Occupy Wall Street activists on Monday called for supporters to skip work on May 1 to protest against alleged police brutality during 73 arrests in New York during the weekend.
Several dozen activists joined members of New York’s City Council for a news conference in Zuccotti Park to complain about police tactics. On Saturday, police started detaining people after hundreds of Occupy supporters gathered in the park to mark six months since the start of the movement.
Occupy organizers across the country have been mobilizing for months toward a one—day general strike in May.
They’re encouraging people to stay out of work and school, and to refrain from spending money.
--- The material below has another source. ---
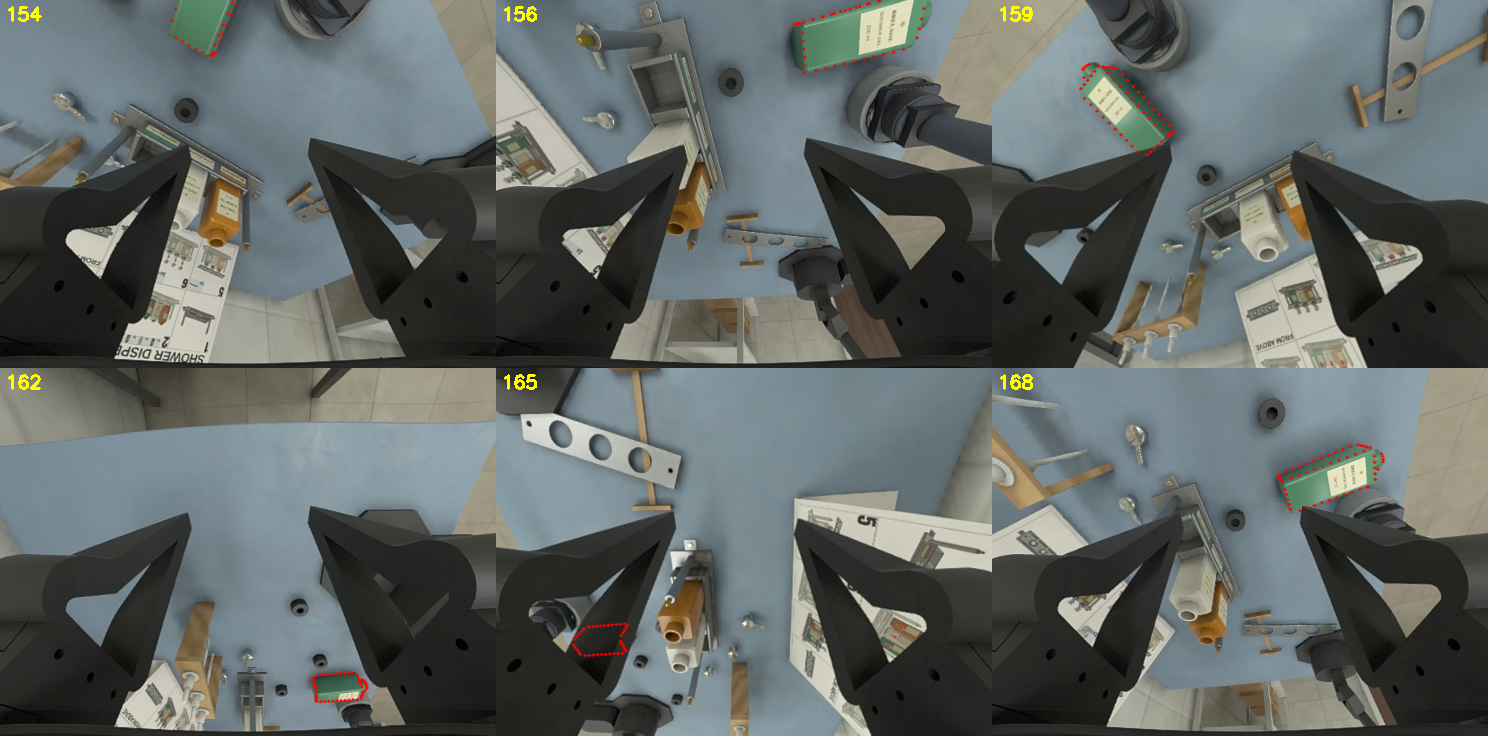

In New York, a coalition of unions and worker justice groups are planning a solidarity march through the city.
Council members at Monday’s news conference included Ydanis Rodriguez, a Manhattan Democrat who denounced police actions, while proposing that the council create a “Protester’s Bill of Rights” to establish basic rights.
“I am here today because Saturday night I saw the New York Police Department using brutal, excessive force arresting people who were protesting peacefully,” Rodriguez told the news conference. “We are calling on Mayor Bloomberg and Commissioner Kelly to fight for our constitutional rights as hard as they fight terrorism.”
Bloomberg countered that members of the NYPD were respectful of protesters’ rights.
“This police department knows how to control crowds without excessive force,” the mayor said. “They do allow you to protest but they don’t let it get out of hand.”
But Liesbeth Rapp, a 27-year-old activist who was there Saturday, said police “charged” protesters and forced them in groups onto nearby sidewalks.
In tears, Rapp said she ended up next to a young woman who suffered a head injury in the scuffle.
“We were all on the ground, and they were on top of us,” she said. “She was holding her head and screaming.”
Rapp said officers ignored the woman’s call for medical help, and it took more than a quarter of an hour for medics to respond.
It’s hardly the first time Occupy protesters and police have faced off. More than 700 protesters were arrested in October after they swarmed the Brooklyn Bridge. Later the same month in Oakland, an Iraq War veteran suffered a skull fracture from a police projectile.
On Nov. 15, two months after Occupy protesters set up their Zuccotti Park encampment, New York police in riot gear cracked down and began removing them, arresting hundreds of people.
Several days later at the University of California in Davis, campus police officers were caught on video using pepper spray on seated Occupy protesters
Occupy organizers have been clamouring for the May Day general strike as a springtime renewal of their movement. May Day is both an ancient rite of spring fertility and, in modern times, a celebration of the international labor movement. It also has been used to protest various issues.
It’s impossible to gauge the expected response of the strike.
Last November in Oakland, when the Occupy movement was at its height, a daylong general strike resulted in a five-hour protest at the city’s port, the nation’s fifth-busiest. In solidarity, hundreds of Oakland teachers skipped school, leaving too few substitutes to keep some classes running.
Supporters in New York, Philadelphia, Los Angeles and elsewhere held smaller-scale demonstrations.